The really interesting thing to think about is the fact that this type of macromolecule needs to be able to move in order to function, which means that the structure is not actually static, but dynamic. While we usually use the 'best' structure for phylogenetic inference, there are actually many structures that are nearly equally good, and the molecule actually changes its conformation through space and time, flipping between these different conformations in order to perform its functions in the cell. To drive the point home, here is a quick video I made of the ITS2 molecule of Cladonia stipitata Lendemer & Hodkinson (2009) shifting between different likely conformations:


Sources cited:

Hodkinson, B. P., and J. C. Lendemer. 2011. Molecular analyses reveal semi-cryptic species in Xanthoparmelia tasmanica. Bibliotheca Lichenologica 106: 115-126.
Download publication (PDF file)
Download nucleotide alignment (NEXUS file)

Hodkinson, B. P., and J. C. Lendemer. In prep. Systematics of a enigmatic sterile crustose lichen. 

Hodkinson, B. P., J. C. Lendemer, and T. L. Esslinger. 2010. Parmelia barrenoae, a macrolichen new to North America and Africa. North American Fungi 5(3): 1-5.
Download publication (PDF file)

Kjer, K. M. 1995. Use of rRNA secondary structure in phylogenetic studies to identify homologous positions: an example of alignment and data presentation from the frogs. Molecular Phylogenetics and Evolution 4: 314–330.
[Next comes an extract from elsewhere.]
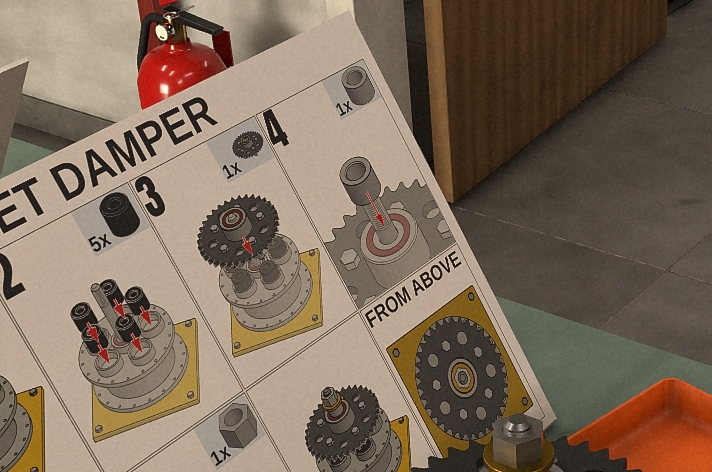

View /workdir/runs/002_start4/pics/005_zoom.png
Lendemer, J. C., and B. P. Hodkinson. 2009. The Wisdom of Fools: new molecular and morphological insights into the North American apodetiate species of Cladonia. Opuscula Philolichenum 7: 79-100.
Download publication (PDF file)
Download nucleotide alignment (NEXUS file)
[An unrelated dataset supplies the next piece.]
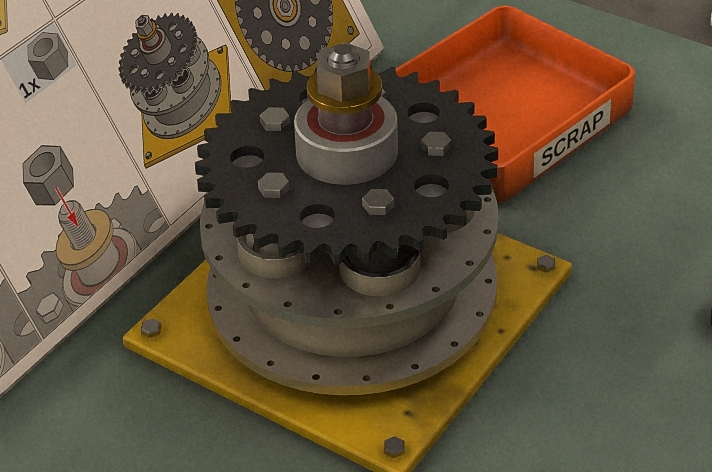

Lendemer, J. C., and B. P. Hodkinson. 2010. A new perspective on Punctelia subrudecta in North America: previously-rejected morphological characters corroborate molecular phylogenetic evidence and provide insight into an old problem. The Lichenologist 42(4): 405-421.
Download publication (PDF file)
Download nucleotide alignment (NEXUS file)
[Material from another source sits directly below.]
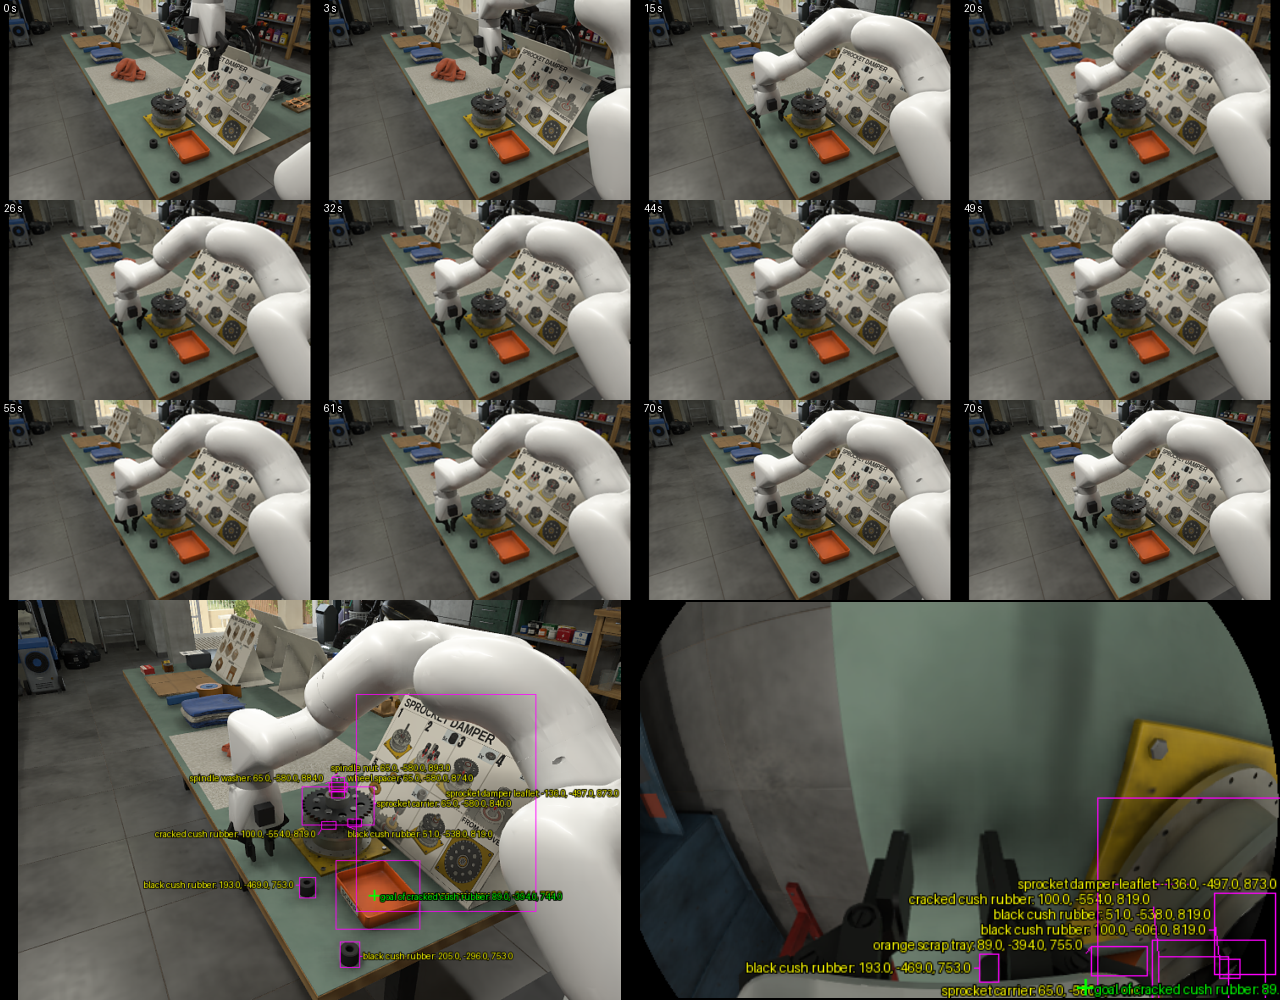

Stamatakis, A. 2006. RAxML-VI-HPC: maximum likelihood-based phylogenetic analyses with thousands of taxa and mixed models. Bioinformatics 22: 2688–2690.


  1. Hi Brendan!

    I just want to thank you for your post. I'm new at this subject and I was just wondering how to align my ITS data. Just one question: what software do you recommend me for getting the secondary structure?

  2. Hi!
    Thanks for your comment! The easiest way to align with RNA secondary structure is to use a model of the molecule that is already published. There may be models available for representatives of your particular genus/family or not. If there are no models available for any organisms that are even close to yours, then you can work on developing your own models if you have sequences representing the full length of the RNA molecule. You can use the CentroidAliFold software in the CentroidFold package [ ] to infer secondary structure from a Clustal-formatted alignment. It may seem a bit circular to get a structure from an alignment so that you can make an alignment, but the point of having secondary structure is not to allow one to make an alignment from scratch (plenty of programs like ClustalW and MAFFT can do that), but rather to improve an existing alignment. So the initial alignment without secondary structure should be good enough to allow CentroidAliFold to infer the underlying structure, which then can be used to further improve the alignment manually, mostly by matching up the nucleotides along the stems of the stem-loop structures (Kjer 1995; ). Of course we must remember that secondary structure itself evolves, and if we try to align two sequences of the same gene that are so distant that the structures themselves have diverged, there will be large sections that remain unalignable. This is where software like PICS-Ord can come in handy ( ).

  3. It is also worth noting that I use the VARNA java webstart to visualize the Vienna-formatted secondary structure output from CentroidAliFold. I am about to submit a paper that details my workflow; after that, I will have additional posts here giving more information regarding logistics!